Un ralliement étonnant de la part d’une formation qui avait notamment appelé à des positions beaucoup plus fermes sur l’immigration, qui s’était alliée au mouvement souverainiste de Nicolas Dupont-Aignan aux régionales de mars 2010 et avait entamé des discussions avec le parti de Mme Boutin. Ce ralliement traduit cependant la détermination d’une partie de la majorité à ne pas se ranger derrière Nicolas Sarkozy.


La confédération des centres de Jean-Louis Borloo a toutefois échoué à rallier l’Alliance centriste de Jean Arthuis et sa quinzaine de parlementaires. Celle-ci attendant que soit établis l’« indépendance » de l’Ares, « son positionnement au centre et son ouverture à tous les centristes ». L’apparition de ce concurrent a aussi poussé François Bayrou à radicaliser son discours. Le président du MoDem, dont la candidature est un secret de polichinelle, a prévenu que « 2012 ne sera pas comme 2007 ». Le candidat de l’ex-UDF, qui avait alors obtenu 18,6 % des voix au premier tour, avait expliqué durant l’entre-deux-tours qu’il ne voterait pas pour Nicolas Sarkozy, sans pour autant donner de consigne de vote à ses électeurs. Avant de révéler plus tard qu’il avait voté blanc. L’an prochain, François Bayrou a assuré qu’il donnera une consigne de vote.


Dans ce maelström de forces centrifuges, même le secrétaire général de l’UMP joue contre les intérêts de Nicolas Sarkozy. Officiellement, le député maire de Meaux fait le job. Il appelle les troupes de l’UMP à la « mobilisation générale » et ne manque pas de mettre en garde Jean-Louis Borloo contre une candidature à la présidentielle qui pourrait, selon lui, éliminer la majorité dès le premier tour.


Mais en multipliant les conventions sur des sujets polémiques (islam et laïcité en mai, la fin des 35 heures et l’immigration), où la parole est monopolisée par les ultras de son parti, le patron de l’UMP encourage l’éloignement des centristes, heurte les derniers gaullistes et fait fuir l’électorat issu de l’immigration.

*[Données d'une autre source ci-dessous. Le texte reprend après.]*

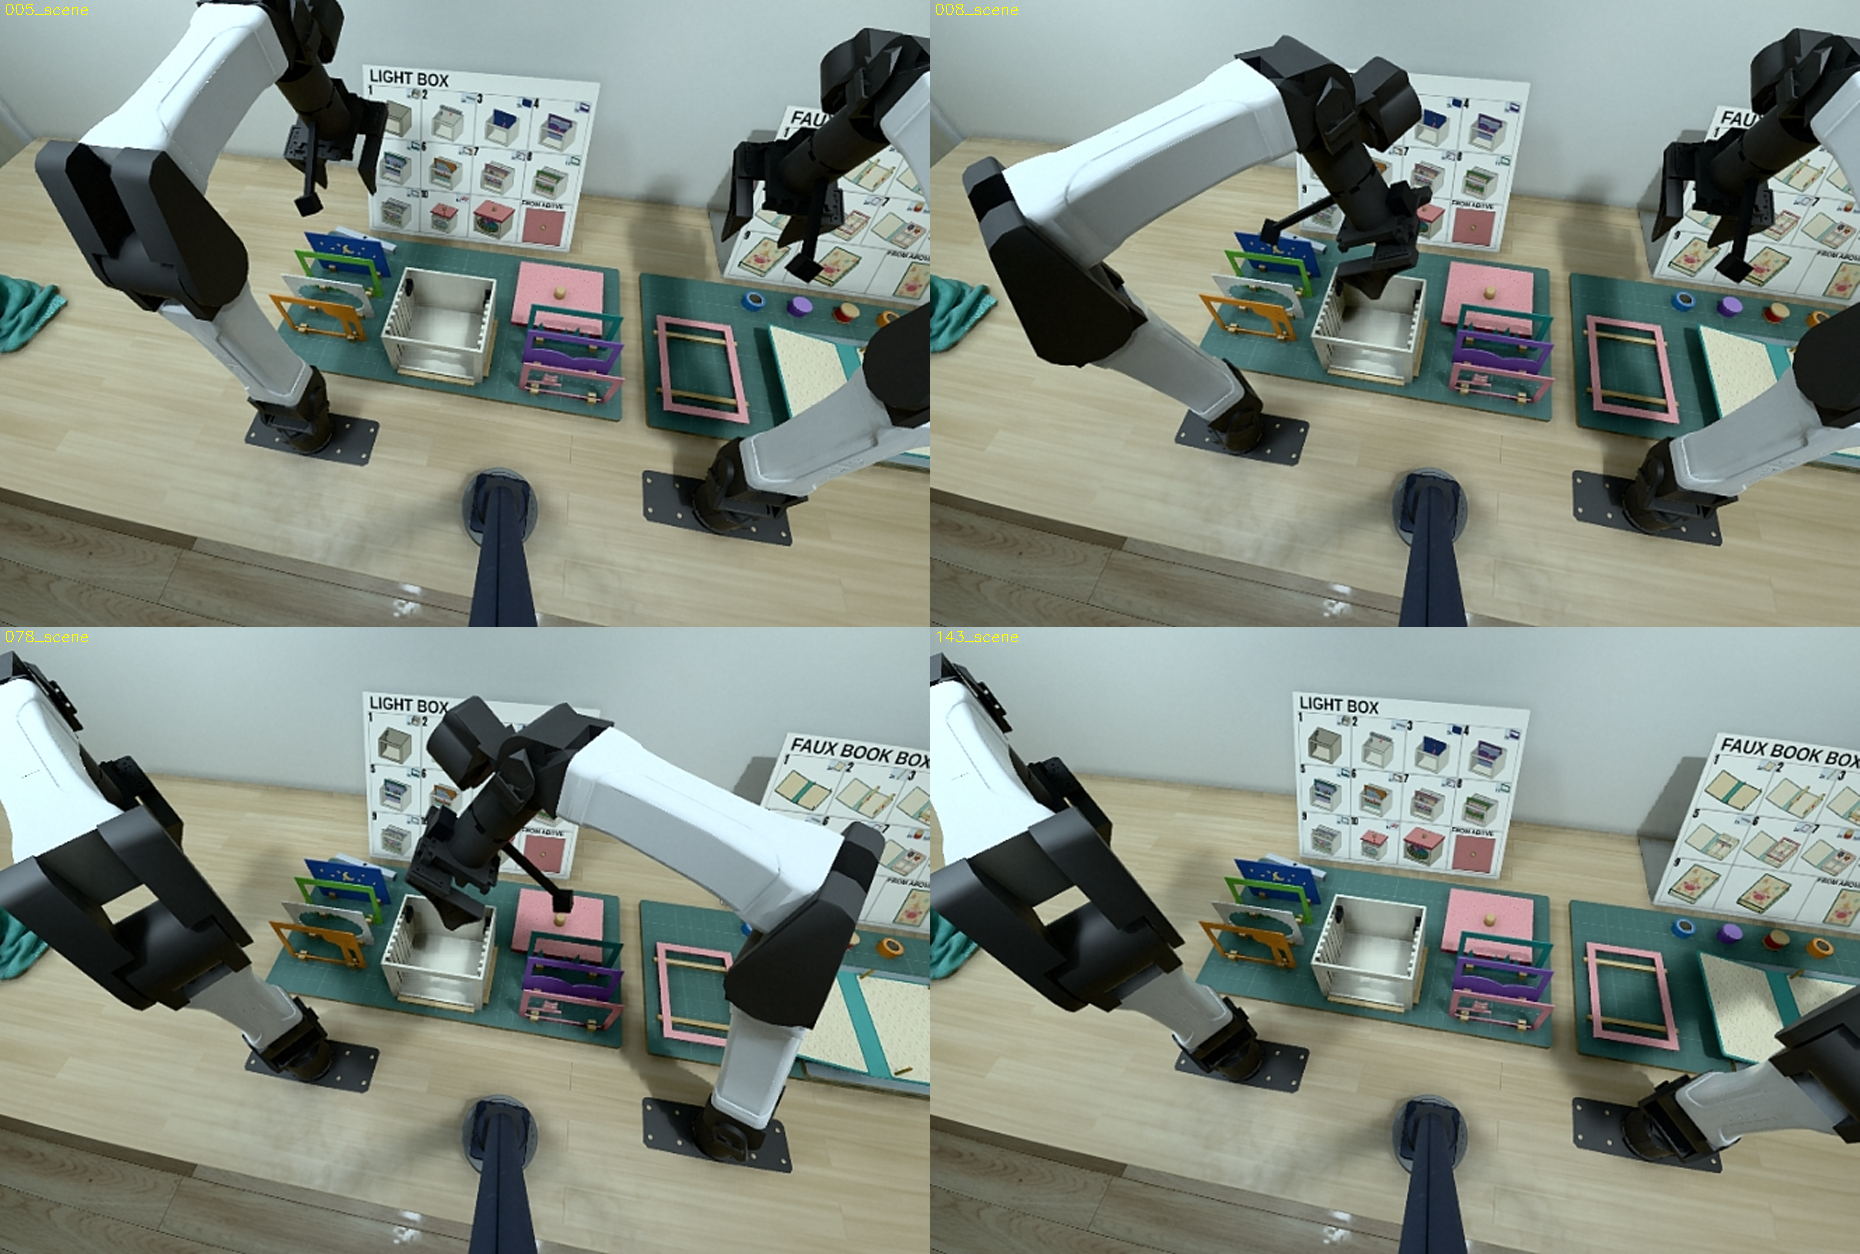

Dimanche, le chef de l’UMP, sourd aux critiques émanant de son propre camp, s’est félicité d’avoir réussi à rassembler autour de lui quelque 2 000 militants et une soixantaine de parlementaires dans les Alpilles. Mais ces quatrièmes « journées de Maussane » étaient organisées par son club Génération France et non par l’UMP. Et Jean-François Copé avait surtout pour objectif d’impressionner ses potentiels rivaux dans la course à l’Élysée en 2017.


Cet ambitieux a parfaitement intégré à son plan de carrière la nouvelle logique institutionnelle induite par la limitation à deux mandats présidentiels votée lors de la réforme constitutionnelle de 2008 : même réélu, Nicolas Sarkozy ne sera plus « le » chef de la droite l’an prochain. La place est à prendre. Il sera toujours temps de reconstruire, après.